The men's 4 × 100 metres relay event at the 2016 IAAF World U20 Championships was held at Zdzisław Krzyszkowiak Stadium on 22 and 23 July.

==Medalists==

| Gold | Silver | Bronze |
|---|---|---|
| United States Michael Norman Jr.
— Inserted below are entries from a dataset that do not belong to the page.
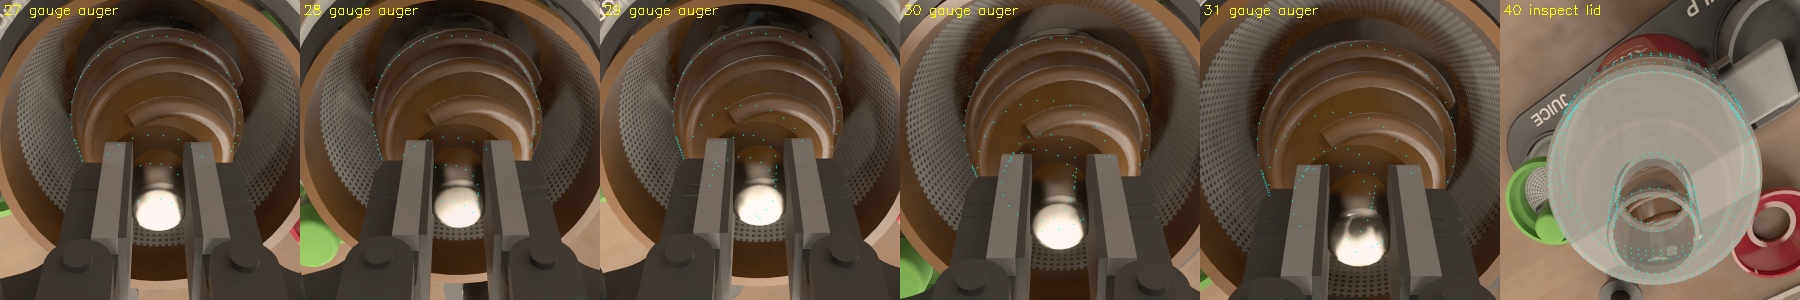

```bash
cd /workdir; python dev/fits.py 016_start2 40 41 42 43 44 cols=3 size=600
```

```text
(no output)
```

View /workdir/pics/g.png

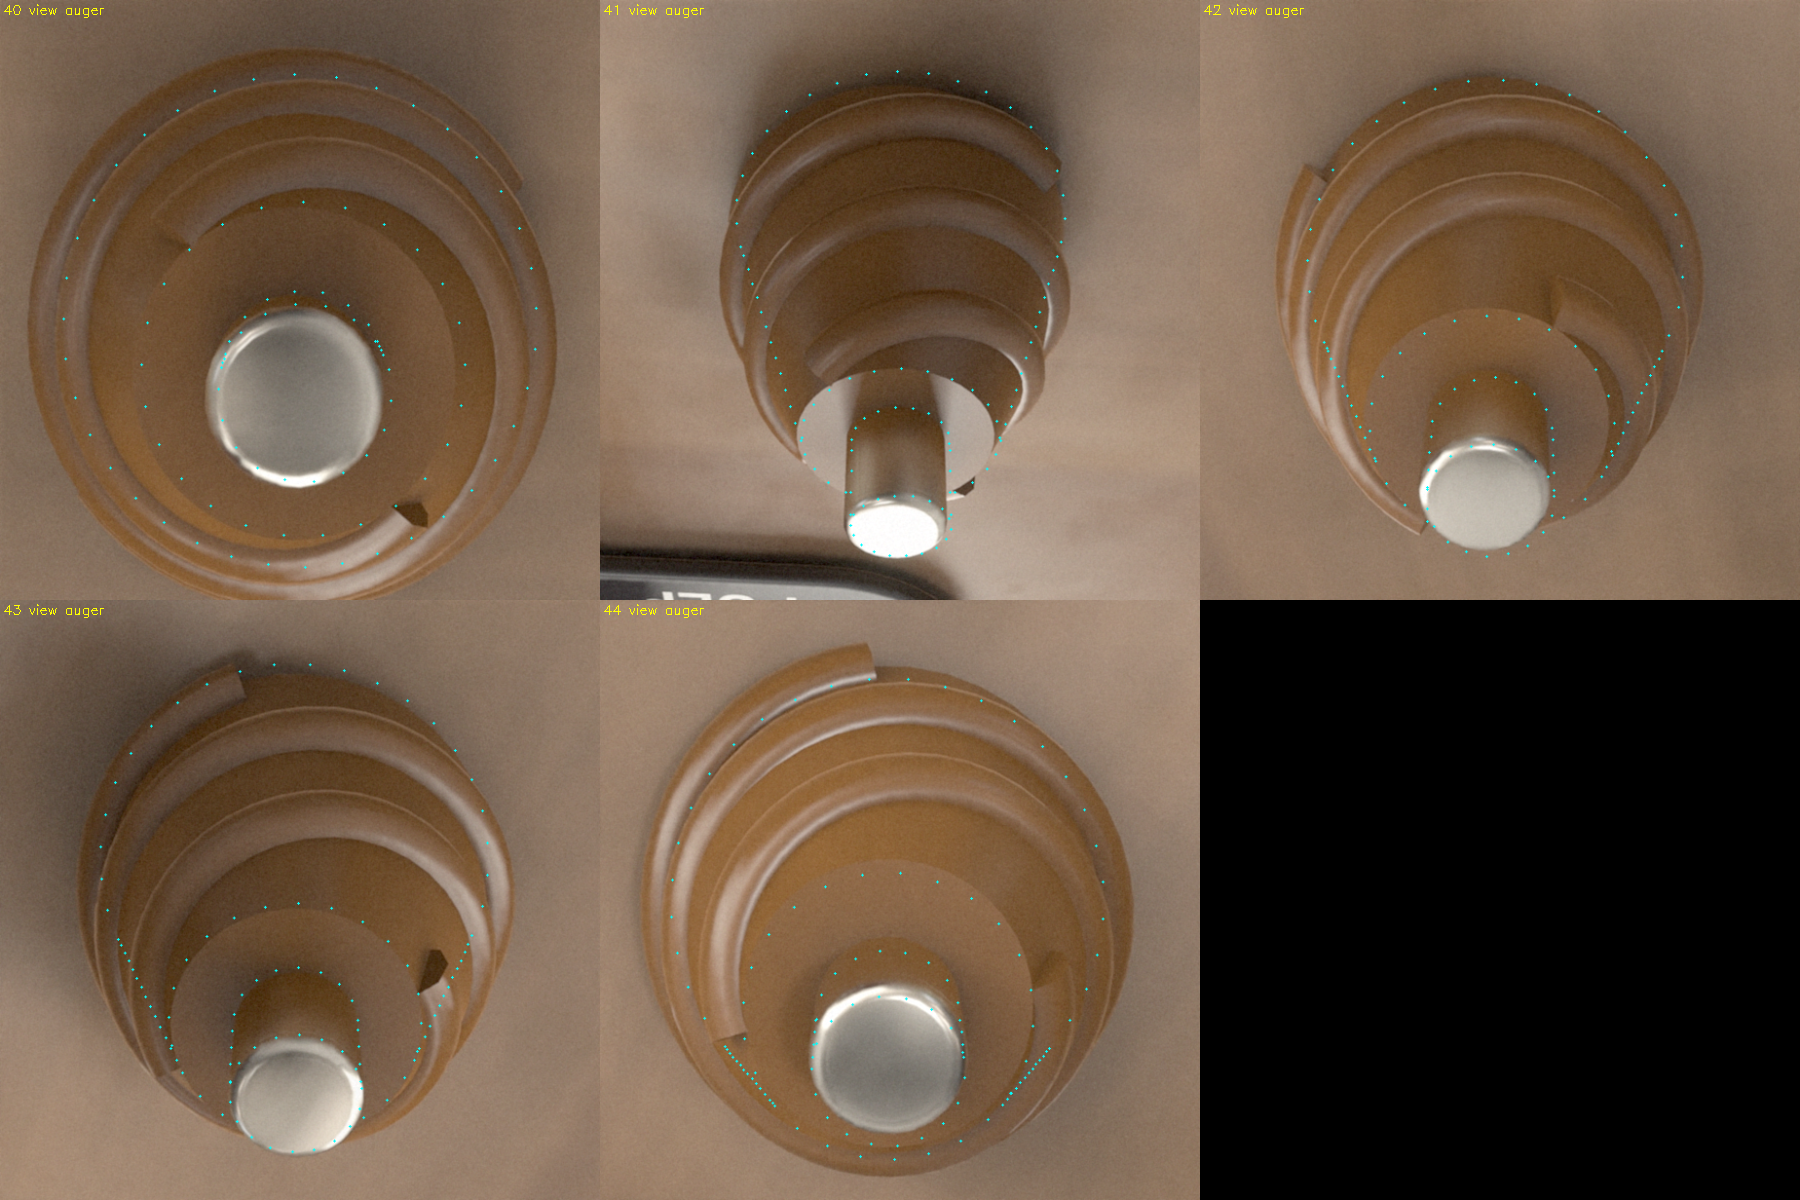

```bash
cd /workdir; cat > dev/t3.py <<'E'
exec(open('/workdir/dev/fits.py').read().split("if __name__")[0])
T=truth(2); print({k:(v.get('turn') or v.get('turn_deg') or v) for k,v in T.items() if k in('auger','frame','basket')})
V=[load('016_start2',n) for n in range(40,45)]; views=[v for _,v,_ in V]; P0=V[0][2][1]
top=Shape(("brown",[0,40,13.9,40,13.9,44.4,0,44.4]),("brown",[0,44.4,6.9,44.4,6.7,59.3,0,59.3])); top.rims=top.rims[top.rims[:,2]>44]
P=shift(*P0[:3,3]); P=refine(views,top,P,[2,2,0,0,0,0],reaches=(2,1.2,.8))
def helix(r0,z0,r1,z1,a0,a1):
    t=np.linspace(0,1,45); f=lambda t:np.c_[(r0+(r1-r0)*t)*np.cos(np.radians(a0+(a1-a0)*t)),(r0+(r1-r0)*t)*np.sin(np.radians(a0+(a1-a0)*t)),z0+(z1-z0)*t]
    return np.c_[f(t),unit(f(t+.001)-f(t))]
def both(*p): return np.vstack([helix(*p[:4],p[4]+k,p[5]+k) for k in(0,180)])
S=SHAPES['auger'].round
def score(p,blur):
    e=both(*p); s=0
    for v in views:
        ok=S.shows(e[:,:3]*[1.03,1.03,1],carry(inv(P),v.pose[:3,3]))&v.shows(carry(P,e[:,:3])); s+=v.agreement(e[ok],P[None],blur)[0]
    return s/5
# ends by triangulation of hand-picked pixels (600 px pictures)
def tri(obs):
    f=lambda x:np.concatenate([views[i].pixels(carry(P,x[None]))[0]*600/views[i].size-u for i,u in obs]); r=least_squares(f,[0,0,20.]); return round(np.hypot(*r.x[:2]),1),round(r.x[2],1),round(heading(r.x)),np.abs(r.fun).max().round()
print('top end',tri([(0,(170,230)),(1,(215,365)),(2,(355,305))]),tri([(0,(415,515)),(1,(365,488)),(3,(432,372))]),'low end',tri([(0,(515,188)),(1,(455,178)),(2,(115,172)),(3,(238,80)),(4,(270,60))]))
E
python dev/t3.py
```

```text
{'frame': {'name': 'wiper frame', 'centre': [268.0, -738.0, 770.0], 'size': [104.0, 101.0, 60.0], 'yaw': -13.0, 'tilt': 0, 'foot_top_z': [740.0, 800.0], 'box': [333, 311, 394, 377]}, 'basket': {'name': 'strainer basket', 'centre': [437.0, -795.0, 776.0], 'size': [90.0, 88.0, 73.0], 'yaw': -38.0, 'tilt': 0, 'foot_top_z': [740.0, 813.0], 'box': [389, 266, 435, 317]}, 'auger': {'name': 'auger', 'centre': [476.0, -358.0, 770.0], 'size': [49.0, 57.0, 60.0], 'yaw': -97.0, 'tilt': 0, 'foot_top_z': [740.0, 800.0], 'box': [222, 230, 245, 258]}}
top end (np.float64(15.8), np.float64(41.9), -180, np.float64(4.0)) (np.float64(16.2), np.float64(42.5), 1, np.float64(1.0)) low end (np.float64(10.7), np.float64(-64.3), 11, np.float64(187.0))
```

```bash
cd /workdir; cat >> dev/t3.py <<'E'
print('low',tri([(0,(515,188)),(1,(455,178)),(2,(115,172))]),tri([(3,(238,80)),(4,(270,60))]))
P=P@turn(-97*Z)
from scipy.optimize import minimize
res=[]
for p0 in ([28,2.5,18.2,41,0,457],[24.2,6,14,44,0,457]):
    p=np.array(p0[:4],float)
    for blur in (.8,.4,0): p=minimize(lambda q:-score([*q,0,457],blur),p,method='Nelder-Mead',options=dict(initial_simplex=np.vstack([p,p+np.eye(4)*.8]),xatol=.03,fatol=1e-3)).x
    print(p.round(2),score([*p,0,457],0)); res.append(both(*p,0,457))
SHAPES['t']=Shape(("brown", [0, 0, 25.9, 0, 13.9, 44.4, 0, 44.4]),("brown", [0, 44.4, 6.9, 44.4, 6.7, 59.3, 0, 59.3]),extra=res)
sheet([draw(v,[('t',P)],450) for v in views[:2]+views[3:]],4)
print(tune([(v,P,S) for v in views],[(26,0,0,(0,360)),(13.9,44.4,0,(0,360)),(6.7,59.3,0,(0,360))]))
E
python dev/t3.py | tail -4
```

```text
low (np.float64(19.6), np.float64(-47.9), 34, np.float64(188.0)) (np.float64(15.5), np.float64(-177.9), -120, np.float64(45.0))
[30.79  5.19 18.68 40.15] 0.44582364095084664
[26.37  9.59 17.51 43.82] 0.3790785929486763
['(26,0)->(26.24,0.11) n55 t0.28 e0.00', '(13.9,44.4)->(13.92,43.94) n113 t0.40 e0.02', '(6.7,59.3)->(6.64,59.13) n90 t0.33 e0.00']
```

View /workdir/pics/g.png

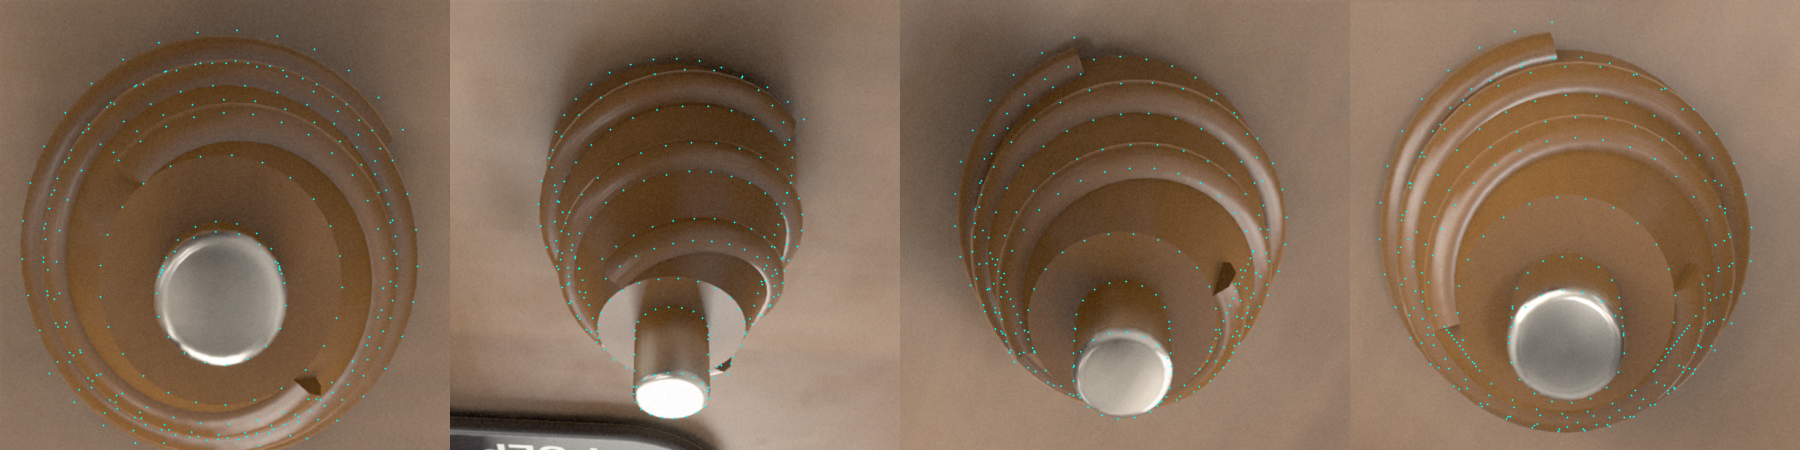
Hakim Montgomery Brandon Taylor Noah Lyles Amere Lattin* | Japan Ippei Takeda Jun Yamashita Wataru Inuzuka Kenta Oshima | Germany Roger Gurski Thomas Barthel Niels Torben Giese Manuel Eitel Deniz Almas* |

- Athletes who competed in heats only

==Records==

| World Junior Record | United States | 38.66 | Grosseto, Italy | 18 July 2004 |
| Championship Record | United States | 38.66 | Grosseto, Italy | 18 July 2004 |
| World Junior Leading | Chinese Taipei | 39.51 | Taoyuan, Taiwan | 19 May 2016 |

==Results==
===Heats===
Qualification: First 2 of each heat (Q) plus the 2 fastest times (q) qualified for the final.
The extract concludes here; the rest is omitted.